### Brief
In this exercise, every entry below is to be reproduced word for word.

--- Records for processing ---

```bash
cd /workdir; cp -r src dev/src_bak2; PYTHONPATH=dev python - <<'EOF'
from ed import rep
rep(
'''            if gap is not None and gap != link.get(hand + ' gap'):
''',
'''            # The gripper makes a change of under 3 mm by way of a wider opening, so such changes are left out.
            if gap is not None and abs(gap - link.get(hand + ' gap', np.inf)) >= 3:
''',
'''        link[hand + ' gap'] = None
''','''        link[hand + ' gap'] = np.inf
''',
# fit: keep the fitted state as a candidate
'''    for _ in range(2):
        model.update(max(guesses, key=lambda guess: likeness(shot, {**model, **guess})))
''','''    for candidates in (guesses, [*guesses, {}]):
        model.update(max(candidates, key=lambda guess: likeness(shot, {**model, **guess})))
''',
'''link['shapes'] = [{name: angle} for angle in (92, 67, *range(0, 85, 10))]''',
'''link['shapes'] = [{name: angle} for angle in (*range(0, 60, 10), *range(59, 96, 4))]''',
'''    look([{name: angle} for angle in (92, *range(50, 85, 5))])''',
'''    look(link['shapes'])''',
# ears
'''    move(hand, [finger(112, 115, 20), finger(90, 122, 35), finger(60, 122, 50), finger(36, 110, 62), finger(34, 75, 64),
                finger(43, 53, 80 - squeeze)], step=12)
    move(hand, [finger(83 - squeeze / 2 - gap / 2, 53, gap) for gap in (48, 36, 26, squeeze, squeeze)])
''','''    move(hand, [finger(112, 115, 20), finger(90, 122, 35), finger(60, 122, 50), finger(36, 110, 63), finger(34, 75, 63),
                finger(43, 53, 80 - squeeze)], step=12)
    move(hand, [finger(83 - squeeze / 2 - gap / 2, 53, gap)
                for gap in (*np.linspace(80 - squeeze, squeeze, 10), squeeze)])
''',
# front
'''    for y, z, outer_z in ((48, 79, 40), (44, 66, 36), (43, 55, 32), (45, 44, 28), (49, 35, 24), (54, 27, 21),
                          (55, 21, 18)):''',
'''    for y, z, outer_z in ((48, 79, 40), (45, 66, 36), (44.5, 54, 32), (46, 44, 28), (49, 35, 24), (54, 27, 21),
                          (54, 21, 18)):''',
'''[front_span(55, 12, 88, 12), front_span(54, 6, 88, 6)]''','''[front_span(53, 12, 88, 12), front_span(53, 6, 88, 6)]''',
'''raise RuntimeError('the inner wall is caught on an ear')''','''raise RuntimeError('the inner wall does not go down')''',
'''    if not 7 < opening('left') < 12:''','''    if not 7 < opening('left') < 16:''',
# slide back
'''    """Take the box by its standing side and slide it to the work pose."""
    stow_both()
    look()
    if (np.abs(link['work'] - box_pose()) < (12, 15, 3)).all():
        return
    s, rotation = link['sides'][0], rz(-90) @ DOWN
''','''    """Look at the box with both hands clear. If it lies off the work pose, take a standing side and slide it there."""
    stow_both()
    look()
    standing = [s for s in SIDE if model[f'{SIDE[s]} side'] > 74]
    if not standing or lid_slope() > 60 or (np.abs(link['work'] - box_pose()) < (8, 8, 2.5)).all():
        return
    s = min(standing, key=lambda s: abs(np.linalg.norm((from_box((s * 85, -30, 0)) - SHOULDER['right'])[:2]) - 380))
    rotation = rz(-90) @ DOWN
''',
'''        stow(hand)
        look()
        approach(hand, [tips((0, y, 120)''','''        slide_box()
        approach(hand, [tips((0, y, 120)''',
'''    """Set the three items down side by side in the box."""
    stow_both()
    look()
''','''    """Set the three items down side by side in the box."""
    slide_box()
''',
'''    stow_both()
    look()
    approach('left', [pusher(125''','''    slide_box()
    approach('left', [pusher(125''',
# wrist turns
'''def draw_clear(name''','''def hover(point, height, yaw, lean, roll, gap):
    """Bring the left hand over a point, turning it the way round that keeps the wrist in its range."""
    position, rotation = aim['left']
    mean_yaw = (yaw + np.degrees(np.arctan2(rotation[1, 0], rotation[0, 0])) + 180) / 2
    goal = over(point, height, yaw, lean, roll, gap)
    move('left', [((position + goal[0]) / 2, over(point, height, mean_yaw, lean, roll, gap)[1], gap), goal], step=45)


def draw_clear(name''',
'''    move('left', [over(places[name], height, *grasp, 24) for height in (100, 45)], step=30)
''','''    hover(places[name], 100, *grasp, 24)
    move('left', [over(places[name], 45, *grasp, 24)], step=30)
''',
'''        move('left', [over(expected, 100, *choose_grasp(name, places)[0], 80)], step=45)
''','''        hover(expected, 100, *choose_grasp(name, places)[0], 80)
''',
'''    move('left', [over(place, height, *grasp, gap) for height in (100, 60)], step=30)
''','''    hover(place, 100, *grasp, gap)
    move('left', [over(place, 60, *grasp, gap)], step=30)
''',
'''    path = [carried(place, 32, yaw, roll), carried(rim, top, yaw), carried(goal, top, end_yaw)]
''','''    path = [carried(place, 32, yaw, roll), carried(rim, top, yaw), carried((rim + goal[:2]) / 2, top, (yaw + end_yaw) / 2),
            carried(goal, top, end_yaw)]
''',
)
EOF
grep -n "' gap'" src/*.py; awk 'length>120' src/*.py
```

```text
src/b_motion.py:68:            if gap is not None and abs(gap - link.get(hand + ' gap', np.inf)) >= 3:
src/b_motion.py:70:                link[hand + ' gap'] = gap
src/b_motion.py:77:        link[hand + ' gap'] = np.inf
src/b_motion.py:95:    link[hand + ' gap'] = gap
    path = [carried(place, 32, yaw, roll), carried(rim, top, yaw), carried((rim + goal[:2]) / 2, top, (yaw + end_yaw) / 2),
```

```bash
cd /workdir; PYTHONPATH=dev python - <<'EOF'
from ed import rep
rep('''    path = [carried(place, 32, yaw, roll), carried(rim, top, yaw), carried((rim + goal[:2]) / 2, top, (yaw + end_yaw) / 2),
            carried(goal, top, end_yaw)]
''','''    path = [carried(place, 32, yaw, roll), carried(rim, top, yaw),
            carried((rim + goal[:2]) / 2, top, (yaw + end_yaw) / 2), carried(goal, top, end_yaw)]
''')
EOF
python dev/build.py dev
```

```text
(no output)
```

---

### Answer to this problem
```bash
cd /workdir; cp -r src dev/src_bak2; PYTHONPATH=dev python - <<'EOF'
from ed import rep
rep(
'''            if gap is not None and gap != link.get(hand + ' gap'):
''',
'''            # The gripper makes a change of under 3 mm by way of a wider opening, so such changes are left out.
            if gap is not None and abs(gap - link.get(hand + ' gap', np.inf)) >= 3:
''',
'''        link[hand + ' gap'] = None
''','''        link[hand + ' gap'] = np.inf
''',
# fit: keep the fitted state as a candidate
'''    for _ in range(2):
        model.update(max(guesses, key=lambda guess: likeness(shot, {**model, **guess})))
''','''    for candidates in (guesses, [*guesses, {}]):
        model.update(max(candidates, key=lambda guess: likeness(shot, {**model, **guess})))
''',
'''link['shapes'] = [{name: angle} for angle in (92, 67, *range(0, 85, 10))]''',
'''link['shapes'] = [{name: angle} for angle in (*range(0, 60, 10), *range(59, 96, 4))]''',
'''    look([{name: angle} for angle in (92, *range(50, 85, 5))])''',
'''    look(link['shapes'])''',
# ears
'''    move(hand, [finger(112, 115, 20), finger(90, 122, 35), finger(60, 122, 50), finger(36, 110, 62), finger(34, 75, 64),
                finger(43, 53, 80 - squeeze)], step=12)
    move(hand, [finger(83 - squeeze / 2 - gap / 2, 53, gap) for gap in (48, 36, 26, squeeze, squeeze)])
''','''    move(hand, [finger(112, 115, 20), finger(90, 122, 35), finger(60, 122, 50), finger(36, 110, 63), finger(34, 75, 63),
                finger(43, 53, 80 - squeeze)], step=12)
    move(hand, [finger(83 - squeeze / 2 - gap / 2, 53, gap)
                for gap in (*np.linspace(80 - squeeze, squeeze, 10), squeeze)])
''',
# front
'''    for y, z, outer_z in ((48, 79, 40), (44, 66, 36), (43, 55, 32), (45, 44, 28), (49, 35, 24), (54, 27, 21),
                          (55, 21, 18)):''',
'''    for y, z, outer_z in ((48, 79, 40), (45, 66, 36), (44.5, 54, 32), (46, 44, 28), (49, 35, 24), (54, 27, 21),
                          (54, 21, 18)):''',
'''[front_span(55, 12, 88, 12), front_span(54, 6, 88, 6)]''','''[front_span(53, 12, 88, 12), front_span(53, 6, 88, 6)]''',
'''raise RuntimeError('the inner wall is caught on an ear')''','''raise RuntimeError('the inner wall does not go down')''',
'''    if not 7 < opening('left') < 12:''','''    if not 7 < opening('left') < 16:''',
# slide back
'''    """Take the box by its standing side and slide it to the work pose."""
    stow_both()
    look()
    if (np.abs(link['work'] - box_pose()) < (12, 15, 3)).all():
        return
    s, rotation = link['sides'][0], rz(-90) @ DOWN
''','''    """Look at the box with both hands clear. If it lies off the work pose, take a standing side and slide it there."""
    stow_both()
    look()
    standing = [s for s in SIDE if model[f'{SIDE[s]} side'] > 74]
    if not standing or lid_slope() > 60 or (np.abs(link['work'] - box_pose()) < (8, 8, 2.5)).all():
        return
    s = min(standing, key=lambda s: abs(np.linalg.norm((from_box((s * 85, -30, 0)) - SHOULDER['right'])[:2]) - 380))
    rotation = rz(-90) @ DOWN
''',
'''        stow(hand)
        look()
        approach(hand, [tips((0, y, 120)''','''        slide_box()
        approach(hand, [tips((0, y, 120)''',
'''    """Set the three items down side by side in the box."""
    stow_both()
    look()
''','''    """Set the three items down side by side in the box."""
    slide_box()
''',
'''    stow_both()
    look()
    approach('left', [pusher(125''','''    slide_box()
    approach('left', [pusher(125''',
# wrist turns
'''def draw_clear(name''','''def hover(point, height, yaw, lean, roll, gap):
    """Bring the left hand over a point, turning it the way round that keeps the wrist in its range."""
    position, rotation = aim['left']
    mean_yaw = (yaw + np.degrees(np.arctan2(rotation[1, 0], rotation[0, 0])) + 180) / 2
    goal = over(point, height, yaw, lean, roll, gap)
    move('left', [((position + goal[0]) / 2, over(point, height, mean_yaw, lean, roll, gap)[1], gap), goal], step=45)


def draw_clear(name''',
'''    move('left', [over(places[name], height, *grasp, 24) for height in (100, 45)], step=30)
''','''    hover(places[name], 100, *grasp, 24)
    move('left', [over(places[name], 45, *grasp, 24)], step=30)
''',
'''        move('left', [over(expected, 100, *choose_grasp(name, places)[0], 80)], step=45)
''','''        hover(expected, 100, *choose_grasp(name, places)[0], 80)
''',
'''    move('left', [over(place, height, *grasp, gap) for height in (100, 60)], step=30)
''','''    hover(place, 100, *grasp, gap)
    move('left', [over(place, 60, *grasp, gap)], step=30)
''',
'''    path = [carried(place, 32, yaw, roll), carried(rim, top, yaw), carried(goal, top, end_yaw)]
''','''    path = [carried(place, 32, yaw, roll), carried(rim, top, yaw), carried((rim + goal[:2]) / 2, top, (yaw + end_yaw) / 2),
            carried(goal, top, end_yaw)]
''',
)
EOF
grep -n "' gap'" src/*.py; awk 'length>120' src/*.py
```

```text
src/b_motion.py:68:            if gap is not None and abs(gap - link.get(hand + ' gap', np.inf)) >= 3:
src/b_motion.py:70:                link[hand + ' gap'] = gap
src/b_motion.py:77:        link[hand + ' gap'] = np.inf
src/b_motion.py:95:    link[hand + ' gap'] = gap
    path = [carried(place, 32, yaw, roll), carried(rim, top, yaw), carried((rim + goal[:2]) / 2, top, (yaw + end_yaw) / 2),
```

```bash
cd /workdir; PYTHONPATH=dev python - <<'EOF'
from ed import rep
rep('''    path = [carried(place, 32, yaw, roll), carried(rim, top, yaw), carried((rim + goal[:2]) / 2, top, (yaw + end_yaw) / 2),
            carried(goal, top, end_yaw)]
''','''    path = [carried(place, 32, yaw, roll), carried(rim, top, yaw),
            carried((rim + goal[:2]) / 2, top, (yaw + end_yaw) / 2), carried(goal, top, end_yaw)]
''')
EOF
python dev/build.py dev
```

```text
(no output)
```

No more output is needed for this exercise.